Case ID: ga-app_31/html/0580-02.html
Source: Caselaw Access Project
Author: {"author": "Stephens, J.", "license": "Public Domain", "url": "https://static.case.law/"}
Date Created: 2024-08-24T03:29:51.129683

14298.
    Turner v. Coggins.
   Stephens, J.

1. The defense that one is a bona fide purchaser for value without notice should be specially pleaded. Carter v. Pinckard, 68 Ga. 817; Donalson v. Thomason, 137 Ga. 849 (6) (74 S. E. 762). Where in a trover suit the defendant files only a general denial, denying possession and conversion of the property, and where no issue as to the bona fides of his purchase is raised by the evidence, the plaintiff is not defeated in a recovery because it appears that a contract between the plaintiff and the alleged vendor of the defendant, retaining title in the plaintiff, was not recorded before the original purchaser, the alleged vendor of the defendant, parted with possession of the property.

2. In the absence of any request the court did not err in refusing to charge the law relative to the impeachment of witnesses.

3. Where the holder of the legal title under a retention-of-title contract sues a stranger to the contract in trover for an alleged conversion of the property by having obtained possession of it from the original purchaser -under the contract, it is not necessary for the plaintiff to show any rescission and cancellation of the contract or its surrender by the plaintiff.

Decided February 8, 1924.

Trover; from Cherokee superior court—Judge Blair. January-12, 1923.

Brooke & Henderson, for plaintiff in error.

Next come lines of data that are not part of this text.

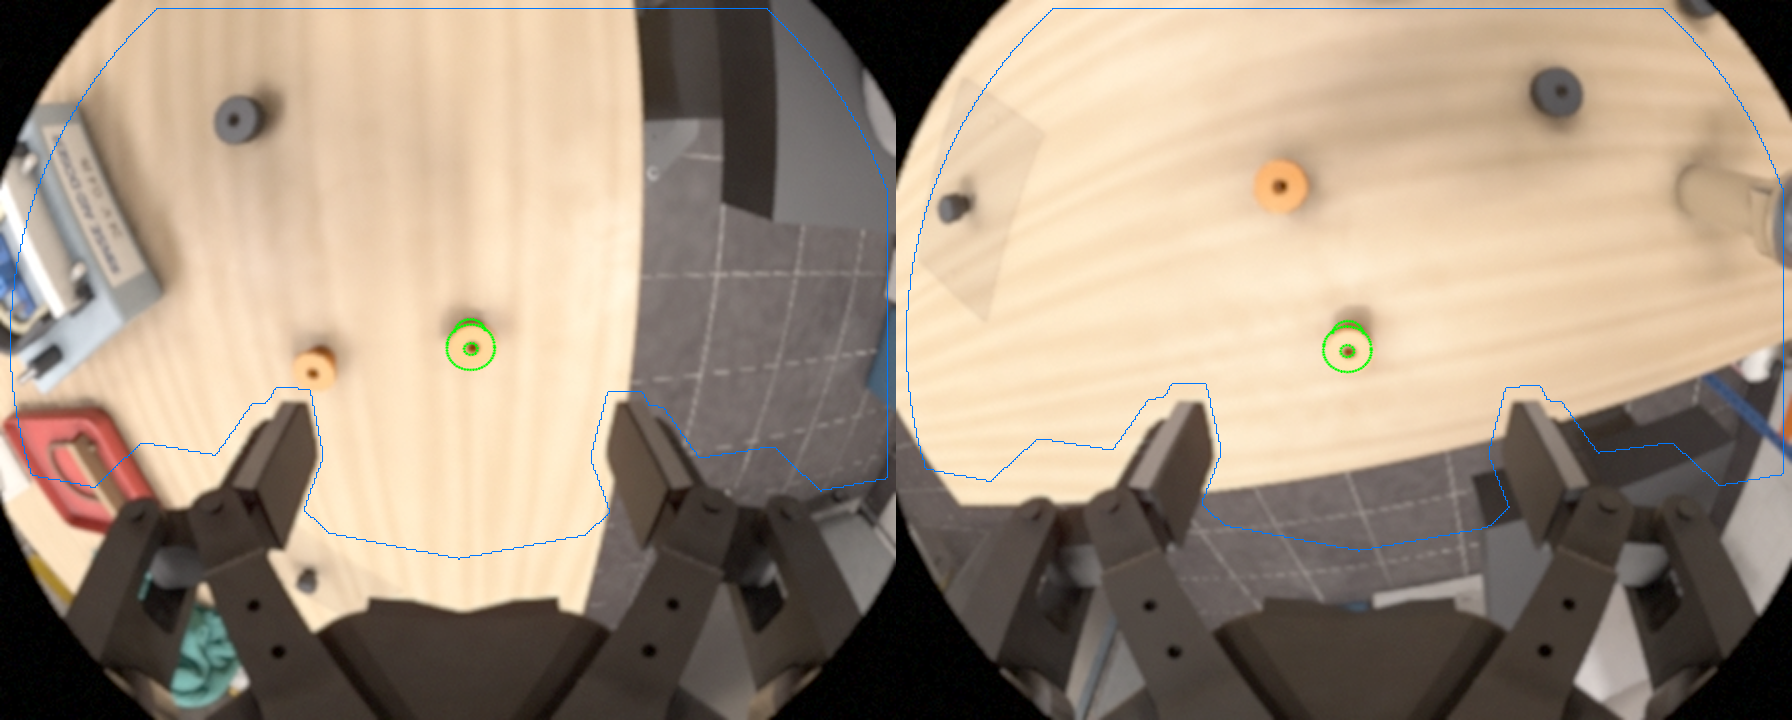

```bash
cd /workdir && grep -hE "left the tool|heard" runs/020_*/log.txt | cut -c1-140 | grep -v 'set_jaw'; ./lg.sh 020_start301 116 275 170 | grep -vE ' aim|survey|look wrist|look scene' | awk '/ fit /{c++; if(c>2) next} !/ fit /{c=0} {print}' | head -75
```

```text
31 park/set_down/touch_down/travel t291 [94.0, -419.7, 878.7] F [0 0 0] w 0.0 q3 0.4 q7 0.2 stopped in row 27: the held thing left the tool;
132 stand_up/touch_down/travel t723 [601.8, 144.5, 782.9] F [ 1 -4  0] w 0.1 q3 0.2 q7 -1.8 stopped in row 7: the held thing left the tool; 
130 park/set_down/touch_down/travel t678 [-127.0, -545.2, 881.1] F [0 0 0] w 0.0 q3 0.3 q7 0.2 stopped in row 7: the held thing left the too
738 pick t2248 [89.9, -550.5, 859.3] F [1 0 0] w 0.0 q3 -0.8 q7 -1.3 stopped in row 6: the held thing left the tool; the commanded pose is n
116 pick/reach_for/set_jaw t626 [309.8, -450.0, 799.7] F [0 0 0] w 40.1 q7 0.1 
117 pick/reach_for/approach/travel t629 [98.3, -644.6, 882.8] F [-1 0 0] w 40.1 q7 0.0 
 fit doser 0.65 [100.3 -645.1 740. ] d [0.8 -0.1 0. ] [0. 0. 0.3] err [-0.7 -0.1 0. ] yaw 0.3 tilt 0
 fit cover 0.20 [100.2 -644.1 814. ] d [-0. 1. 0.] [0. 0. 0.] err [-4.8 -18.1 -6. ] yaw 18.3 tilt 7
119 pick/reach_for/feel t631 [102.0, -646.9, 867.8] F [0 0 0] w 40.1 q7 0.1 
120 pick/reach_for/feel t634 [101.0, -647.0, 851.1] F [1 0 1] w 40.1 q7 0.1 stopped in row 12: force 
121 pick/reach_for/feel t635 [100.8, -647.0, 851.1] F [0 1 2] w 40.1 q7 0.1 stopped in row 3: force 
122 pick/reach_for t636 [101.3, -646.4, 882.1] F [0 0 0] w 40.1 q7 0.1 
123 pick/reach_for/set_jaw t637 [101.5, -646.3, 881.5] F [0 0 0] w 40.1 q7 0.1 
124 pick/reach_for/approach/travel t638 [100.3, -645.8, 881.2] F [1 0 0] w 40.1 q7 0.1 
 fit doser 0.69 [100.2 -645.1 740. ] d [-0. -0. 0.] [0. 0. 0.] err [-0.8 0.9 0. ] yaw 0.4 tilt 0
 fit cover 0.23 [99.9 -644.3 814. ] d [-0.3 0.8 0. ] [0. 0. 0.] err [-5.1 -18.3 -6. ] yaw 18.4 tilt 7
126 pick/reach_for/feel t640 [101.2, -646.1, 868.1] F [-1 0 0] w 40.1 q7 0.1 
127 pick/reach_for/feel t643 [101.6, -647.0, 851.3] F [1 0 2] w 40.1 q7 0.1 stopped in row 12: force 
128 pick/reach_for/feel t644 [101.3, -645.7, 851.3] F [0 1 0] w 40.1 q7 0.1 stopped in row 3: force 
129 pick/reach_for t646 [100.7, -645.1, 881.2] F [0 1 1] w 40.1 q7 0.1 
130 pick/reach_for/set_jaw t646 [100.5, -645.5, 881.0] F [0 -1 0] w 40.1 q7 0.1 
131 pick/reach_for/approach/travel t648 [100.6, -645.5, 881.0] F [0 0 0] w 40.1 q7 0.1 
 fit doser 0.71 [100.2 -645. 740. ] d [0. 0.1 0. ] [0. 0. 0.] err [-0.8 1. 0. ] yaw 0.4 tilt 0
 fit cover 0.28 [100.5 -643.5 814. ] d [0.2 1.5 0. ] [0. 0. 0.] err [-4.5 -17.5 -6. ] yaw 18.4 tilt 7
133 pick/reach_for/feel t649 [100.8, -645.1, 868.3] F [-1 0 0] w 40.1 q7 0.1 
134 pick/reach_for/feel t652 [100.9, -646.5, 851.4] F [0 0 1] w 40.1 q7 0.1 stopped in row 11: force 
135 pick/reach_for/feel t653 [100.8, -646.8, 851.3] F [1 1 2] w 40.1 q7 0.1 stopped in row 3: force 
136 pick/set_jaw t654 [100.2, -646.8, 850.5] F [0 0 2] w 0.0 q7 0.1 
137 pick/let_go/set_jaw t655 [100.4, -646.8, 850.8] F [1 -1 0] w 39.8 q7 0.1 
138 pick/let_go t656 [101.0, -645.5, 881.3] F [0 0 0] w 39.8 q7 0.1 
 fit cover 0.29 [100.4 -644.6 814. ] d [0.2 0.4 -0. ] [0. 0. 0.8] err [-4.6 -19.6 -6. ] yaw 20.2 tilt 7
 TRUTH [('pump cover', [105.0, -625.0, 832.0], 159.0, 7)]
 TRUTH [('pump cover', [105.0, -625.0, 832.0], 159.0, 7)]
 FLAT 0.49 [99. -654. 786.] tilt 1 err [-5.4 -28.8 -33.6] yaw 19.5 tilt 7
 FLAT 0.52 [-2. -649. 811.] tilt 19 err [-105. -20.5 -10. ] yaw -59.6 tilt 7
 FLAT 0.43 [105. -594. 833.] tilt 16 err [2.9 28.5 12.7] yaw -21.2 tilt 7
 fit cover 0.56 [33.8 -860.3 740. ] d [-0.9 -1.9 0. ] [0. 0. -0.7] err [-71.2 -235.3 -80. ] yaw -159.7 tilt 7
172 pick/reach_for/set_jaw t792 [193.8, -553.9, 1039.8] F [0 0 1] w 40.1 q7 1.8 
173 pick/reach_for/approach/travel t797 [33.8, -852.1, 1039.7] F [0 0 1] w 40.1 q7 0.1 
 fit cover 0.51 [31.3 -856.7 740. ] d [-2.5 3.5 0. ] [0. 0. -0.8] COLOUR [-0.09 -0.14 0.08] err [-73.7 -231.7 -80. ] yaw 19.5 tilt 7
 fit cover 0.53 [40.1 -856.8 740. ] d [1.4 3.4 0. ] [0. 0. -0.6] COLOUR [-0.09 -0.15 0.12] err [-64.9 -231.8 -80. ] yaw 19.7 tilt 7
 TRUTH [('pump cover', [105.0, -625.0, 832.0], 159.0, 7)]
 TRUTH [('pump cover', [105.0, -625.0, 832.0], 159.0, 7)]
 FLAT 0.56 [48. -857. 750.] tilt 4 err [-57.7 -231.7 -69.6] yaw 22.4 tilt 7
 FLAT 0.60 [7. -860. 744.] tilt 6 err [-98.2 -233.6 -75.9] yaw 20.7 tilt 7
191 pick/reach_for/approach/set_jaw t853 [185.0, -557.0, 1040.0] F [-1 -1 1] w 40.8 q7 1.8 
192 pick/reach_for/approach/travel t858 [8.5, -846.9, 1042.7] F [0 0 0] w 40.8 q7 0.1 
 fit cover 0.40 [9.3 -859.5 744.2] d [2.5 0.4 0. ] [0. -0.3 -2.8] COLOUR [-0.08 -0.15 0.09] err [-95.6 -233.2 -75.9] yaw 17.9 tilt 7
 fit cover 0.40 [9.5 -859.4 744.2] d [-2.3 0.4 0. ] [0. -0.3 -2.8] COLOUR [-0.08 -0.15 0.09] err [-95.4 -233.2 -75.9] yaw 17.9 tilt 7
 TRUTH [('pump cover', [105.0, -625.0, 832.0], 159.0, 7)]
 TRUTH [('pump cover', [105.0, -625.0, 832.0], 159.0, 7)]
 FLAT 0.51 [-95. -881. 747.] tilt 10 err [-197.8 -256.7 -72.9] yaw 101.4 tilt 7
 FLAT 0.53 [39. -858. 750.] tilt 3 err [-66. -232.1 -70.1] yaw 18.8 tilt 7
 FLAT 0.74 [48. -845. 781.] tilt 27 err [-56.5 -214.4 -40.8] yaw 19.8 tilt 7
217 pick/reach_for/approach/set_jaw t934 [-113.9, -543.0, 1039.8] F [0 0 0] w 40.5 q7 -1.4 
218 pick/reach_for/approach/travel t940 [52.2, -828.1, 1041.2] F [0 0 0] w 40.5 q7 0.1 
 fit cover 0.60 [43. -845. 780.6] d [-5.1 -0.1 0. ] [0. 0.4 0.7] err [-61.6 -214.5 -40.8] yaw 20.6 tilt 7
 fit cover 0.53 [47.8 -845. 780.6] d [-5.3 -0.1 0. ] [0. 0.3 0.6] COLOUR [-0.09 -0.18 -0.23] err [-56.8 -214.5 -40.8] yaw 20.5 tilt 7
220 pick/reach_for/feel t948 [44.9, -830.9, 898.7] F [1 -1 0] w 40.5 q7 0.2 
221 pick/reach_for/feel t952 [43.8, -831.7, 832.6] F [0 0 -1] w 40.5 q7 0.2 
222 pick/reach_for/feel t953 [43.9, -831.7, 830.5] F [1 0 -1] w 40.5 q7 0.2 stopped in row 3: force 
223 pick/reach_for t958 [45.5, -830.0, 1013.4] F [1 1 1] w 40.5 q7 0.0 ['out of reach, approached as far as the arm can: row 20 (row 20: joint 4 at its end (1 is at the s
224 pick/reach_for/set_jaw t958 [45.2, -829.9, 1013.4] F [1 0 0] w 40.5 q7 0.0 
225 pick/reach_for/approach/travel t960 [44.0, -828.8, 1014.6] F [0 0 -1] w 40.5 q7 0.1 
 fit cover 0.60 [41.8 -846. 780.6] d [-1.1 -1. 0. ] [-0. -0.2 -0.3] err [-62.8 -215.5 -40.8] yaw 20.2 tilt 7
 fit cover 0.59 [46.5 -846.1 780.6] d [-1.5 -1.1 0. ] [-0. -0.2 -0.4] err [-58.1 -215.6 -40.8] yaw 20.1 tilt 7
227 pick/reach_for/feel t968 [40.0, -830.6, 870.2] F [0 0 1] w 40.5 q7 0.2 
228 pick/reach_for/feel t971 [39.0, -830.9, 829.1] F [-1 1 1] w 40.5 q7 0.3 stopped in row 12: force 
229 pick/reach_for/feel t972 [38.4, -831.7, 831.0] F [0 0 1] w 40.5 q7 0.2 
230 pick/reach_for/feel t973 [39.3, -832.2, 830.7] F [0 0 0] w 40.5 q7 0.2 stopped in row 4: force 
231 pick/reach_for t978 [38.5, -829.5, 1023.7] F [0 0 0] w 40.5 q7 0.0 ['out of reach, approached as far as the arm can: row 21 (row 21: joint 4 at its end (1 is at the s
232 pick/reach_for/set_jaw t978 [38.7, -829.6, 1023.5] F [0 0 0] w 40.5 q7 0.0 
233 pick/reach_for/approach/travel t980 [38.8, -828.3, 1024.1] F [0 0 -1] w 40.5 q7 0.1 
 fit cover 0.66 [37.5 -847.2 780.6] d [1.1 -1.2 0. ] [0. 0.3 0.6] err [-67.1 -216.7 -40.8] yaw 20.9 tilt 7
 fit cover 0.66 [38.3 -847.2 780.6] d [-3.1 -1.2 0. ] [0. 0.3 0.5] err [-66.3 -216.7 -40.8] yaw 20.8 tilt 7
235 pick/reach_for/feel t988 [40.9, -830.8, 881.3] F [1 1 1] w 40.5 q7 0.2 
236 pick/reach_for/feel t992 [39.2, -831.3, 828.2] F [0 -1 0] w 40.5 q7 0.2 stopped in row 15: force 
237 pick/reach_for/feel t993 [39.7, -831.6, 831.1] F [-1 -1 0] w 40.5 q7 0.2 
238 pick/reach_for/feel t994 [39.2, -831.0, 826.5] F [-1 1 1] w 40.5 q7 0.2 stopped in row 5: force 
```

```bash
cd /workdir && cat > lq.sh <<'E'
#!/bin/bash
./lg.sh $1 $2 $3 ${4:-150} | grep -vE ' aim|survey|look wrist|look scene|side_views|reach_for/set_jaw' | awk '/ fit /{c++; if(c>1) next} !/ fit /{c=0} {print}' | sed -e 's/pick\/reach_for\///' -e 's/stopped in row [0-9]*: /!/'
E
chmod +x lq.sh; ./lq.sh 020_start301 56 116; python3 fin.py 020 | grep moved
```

Wood & Vandiviere, contra.

4. This being a suit in trover to recover of the defendant the value of a certain mule alleged to have been the property of the plaintiff, where in support of the plaintiff’s petition there is evidence to the effect that the mule was sold by the plaintiff under a retention-of-title contract on October 16, 1919, to a person who upon the same day resold it to the defendant, and a verdict having been rendered for the plaintiff, newly discovered evidence offered as a ground for a new trial by the defendant to the effect that the person to whom the plaintiff sold the mule was sometime in October, 1919, and also “sometime in the fall of the year two or three years ago this last fall” seen with “a black mare mule which appeared to weigh about 1000 or 1100 pounds,” which was so far as it went a description of the mule in controversy, which was a “black mare mule 5 years old about 15% hands high, weight about 1000 pounds,” was insufficient to authorize the grant of a new trial, since it was entirely impeaching in its nature and was not sufficiently definite as to time, or as to the identity or description of the property in controversy, to be conclusive or likely to produce a different result.

Judgment affirmed.

Jenkins, P. J., and Bell, J., concur.